To send the crash report to the Ghostty project, you can use the following
CLI command using the [Sentry CLI](https://docs.sentry.io/cli/installation/):
```shell-session
SENTRY_DSN=https://e914ee84fd895c4fe324afa3e53dac76@o4507352570920960.ingest.us.sentry.io/4507850923638784 sentry-cli send-envelope --raw
```
> [!WARNING]
>
> The crash report can contain sensitive information. The report doesn't
> purposely contain sensitive information, but it does contain the full
> stack memory of each thread at the time of the crash. This information
> is used to rebuild the stack trace but can also contain sensitive data
> depending when the crash occurred.
## Developing Ghostty
See the documentation on the Ghostty website for
[building Ghostty from source](http://ghostty.org/docs/install/build).
For development, omit the `-Doptimize` flag to build a debug build.
On Linux or macOS, you can use `zig build -Dapp-runtime=glfw run` for a quick
GLFW-based app for a faster development cycle while developing core
terminal features. Note that this app is missing many features and is also
known to crash in certain scenarios, so it is only meant for development
tasks.
Other useful commands:
- `zig build test` for running unit tests.
- `zig build test -Dtest-filter=` for running a specific subset of those unit tests
- `zig build run -Dconformance=` runs a conformance test case from
the `conformance` directory. The `name` is the name of the file. This runs
in the current running terminal emulator so if you want to check the
behavior of this project, you must run this command in Ghostty.
### Linting
#### Prettier
Ghostty's docs and resources (not including Zig code) are linted using
[Prettier](https://prettier.io) with out-of-the-box settings. A Prettier CI
check will fail builds with improper formatting. Therefore, if you are
modifying anything Prettier will lint, you may want to install it locally and
run this from the repo root before you commit:
```
prettier --write .
```
Make sure your Prettier version matches the version of Prettier in [devShell.nix](https://github.com/ghostty-org/ghostty/blob/main/nix/devShell.nix).

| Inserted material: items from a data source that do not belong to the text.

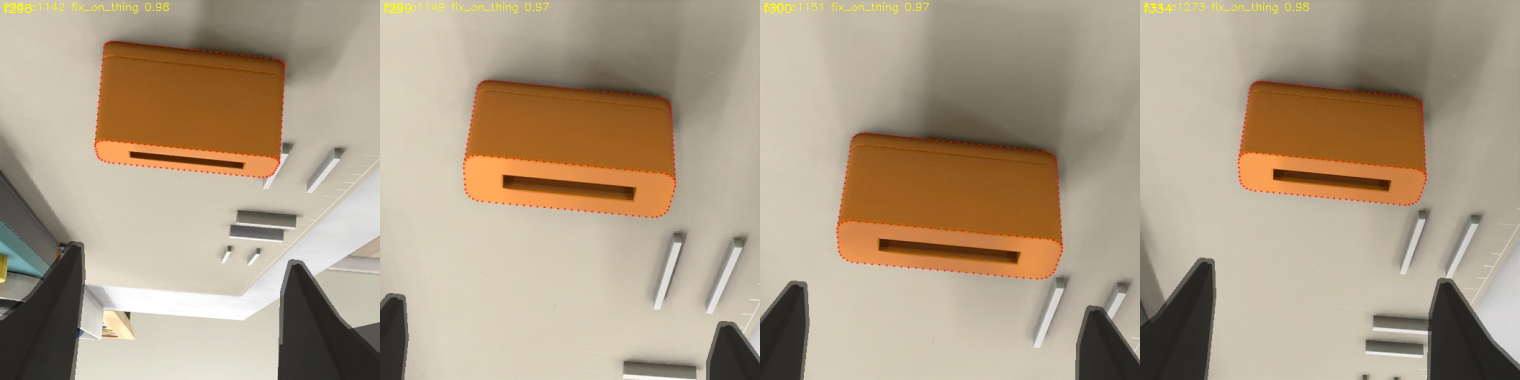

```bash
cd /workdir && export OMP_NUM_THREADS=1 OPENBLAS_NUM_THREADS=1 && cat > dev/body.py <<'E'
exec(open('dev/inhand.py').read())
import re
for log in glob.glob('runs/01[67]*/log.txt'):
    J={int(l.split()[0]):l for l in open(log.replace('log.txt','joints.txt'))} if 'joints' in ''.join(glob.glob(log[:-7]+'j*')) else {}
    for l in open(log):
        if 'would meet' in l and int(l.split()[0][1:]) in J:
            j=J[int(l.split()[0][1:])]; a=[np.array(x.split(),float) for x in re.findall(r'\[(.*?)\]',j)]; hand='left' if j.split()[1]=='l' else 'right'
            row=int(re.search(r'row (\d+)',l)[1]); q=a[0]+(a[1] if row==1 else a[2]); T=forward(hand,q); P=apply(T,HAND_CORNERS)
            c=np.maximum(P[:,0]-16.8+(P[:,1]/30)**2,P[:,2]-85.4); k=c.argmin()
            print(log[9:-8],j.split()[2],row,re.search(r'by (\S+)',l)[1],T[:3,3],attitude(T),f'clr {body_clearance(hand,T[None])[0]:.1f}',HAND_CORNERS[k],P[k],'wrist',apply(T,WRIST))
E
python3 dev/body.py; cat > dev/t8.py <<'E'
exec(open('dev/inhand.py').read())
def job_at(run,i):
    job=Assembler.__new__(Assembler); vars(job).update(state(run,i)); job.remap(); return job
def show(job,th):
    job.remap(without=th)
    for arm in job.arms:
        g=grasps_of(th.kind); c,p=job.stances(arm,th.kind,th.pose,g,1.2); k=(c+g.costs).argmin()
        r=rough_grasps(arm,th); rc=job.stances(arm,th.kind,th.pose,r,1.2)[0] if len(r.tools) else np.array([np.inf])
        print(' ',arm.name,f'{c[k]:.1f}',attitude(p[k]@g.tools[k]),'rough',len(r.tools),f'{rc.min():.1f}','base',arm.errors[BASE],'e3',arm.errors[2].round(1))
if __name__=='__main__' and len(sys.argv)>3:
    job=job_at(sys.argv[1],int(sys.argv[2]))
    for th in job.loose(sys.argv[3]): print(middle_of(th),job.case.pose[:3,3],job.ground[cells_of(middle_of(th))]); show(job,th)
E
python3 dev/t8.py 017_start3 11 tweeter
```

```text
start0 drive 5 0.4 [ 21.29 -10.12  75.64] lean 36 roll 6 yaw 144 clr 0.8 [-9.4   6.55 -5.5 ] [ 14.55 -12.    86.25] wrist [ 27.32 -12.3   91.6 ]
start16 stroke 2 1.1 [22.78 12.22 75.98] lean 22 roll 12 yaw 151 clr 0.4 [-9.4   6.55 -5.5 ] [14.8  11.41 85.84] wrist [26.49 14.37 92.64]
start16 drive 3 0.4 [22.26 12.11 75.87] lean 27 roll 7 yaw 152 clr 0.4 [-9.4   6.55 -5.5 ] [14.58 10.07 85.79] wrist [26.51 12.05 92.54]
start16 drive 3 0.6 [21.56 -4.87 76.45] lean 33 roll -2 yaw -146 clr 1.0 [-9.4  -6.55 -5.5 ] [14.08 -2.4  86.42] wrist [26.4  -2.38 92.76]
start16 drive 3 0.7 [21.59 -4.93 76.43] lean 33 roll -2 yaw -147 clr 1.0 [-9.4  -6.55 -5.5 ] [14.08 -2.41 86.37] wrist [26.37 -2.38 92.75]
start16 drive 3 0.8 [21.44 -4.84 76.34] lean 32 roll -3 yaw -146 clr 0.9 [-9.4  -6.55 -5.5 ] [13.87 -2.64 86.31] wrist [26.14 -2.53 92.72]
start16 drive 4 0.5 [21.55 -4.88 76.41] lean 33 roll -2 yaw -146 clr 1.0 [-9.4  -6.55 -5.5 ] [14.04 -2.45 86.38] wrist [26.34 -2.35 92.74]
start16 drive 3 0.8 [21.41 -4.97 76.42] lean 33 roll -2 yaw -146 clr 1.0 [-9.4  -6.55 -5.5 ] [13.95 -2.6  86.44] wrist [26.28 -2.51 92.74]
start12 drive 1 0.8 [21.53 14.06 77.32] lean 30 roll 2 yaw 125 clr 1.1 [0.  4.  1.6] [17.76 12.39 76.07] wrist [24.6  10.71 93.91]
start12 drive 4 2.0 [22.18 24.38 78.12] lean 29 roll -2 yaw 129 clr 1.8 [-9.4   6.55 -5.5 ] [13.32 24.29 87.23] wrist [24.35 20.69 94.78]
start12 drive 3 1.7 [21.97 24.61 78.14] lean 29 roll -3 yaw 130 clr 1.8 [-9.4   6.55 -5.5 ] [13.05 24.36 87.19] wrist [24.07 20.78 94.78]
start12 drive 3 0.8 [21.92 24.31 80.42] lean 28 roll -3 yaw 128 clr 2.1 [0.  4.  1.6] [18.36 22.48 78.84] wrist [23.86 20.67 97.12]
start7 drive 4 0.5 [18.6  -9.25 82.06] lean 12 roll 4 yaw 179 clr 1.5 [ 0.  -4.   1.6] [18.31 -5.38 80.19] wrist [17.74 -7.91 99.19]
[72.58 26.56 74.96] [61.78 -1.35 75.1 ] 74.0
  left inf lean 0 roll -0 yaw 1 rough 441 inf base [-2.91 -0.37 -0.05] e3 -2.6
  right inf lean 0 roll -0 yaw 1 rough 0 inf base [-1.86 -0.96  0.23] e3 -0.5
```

Nix users can use the following command to format with Prettier:
```
nix develop -c prettier --write .
```
#### Alejandra
Nix modules are formatted with [Alejandra](https://github.com/kamadorueda/alejandra/). An Alejandra CI check
will fail builds with improper formatting.
Nix users can use the following command to format with Alejanda:
```
nix develop -c alejandra .
```
Non-Nix users should install Alejandra and use the following command to format with Alejandra:
```
alejandra .
```
Make sure your Alejandra version matches the version of Alejandra in [devShell.nix](https://github.com/ghostty-org/ghostty/blob/main/nix/devShell.nix).
#### Updating the Zig Cache Fixed-Output Derivation Hash
The Nix package depends on a [fixed-output
derivation](https://nix.dev/manual/nix/stable/language/advanced-attributes.html#adv-attr-outputHash)
that manages the Zig package cache. This allows the package to be built in the
Nix sandbox.
Occasionally (usually when `build.zig.zon` is updated), the hash that
identifies the cache will need to be updated. There are jobs that monitor the
hash in CI, and builds will fail if it drifts.
To update it, you can run the following in the repository root:
```
./nix/build-support/check-zig-cache-hash.sh --update
```
This will write out the `nix/zigCacheHash.nix` file with the updated hash
that can then be committed and pushed to fix the builds.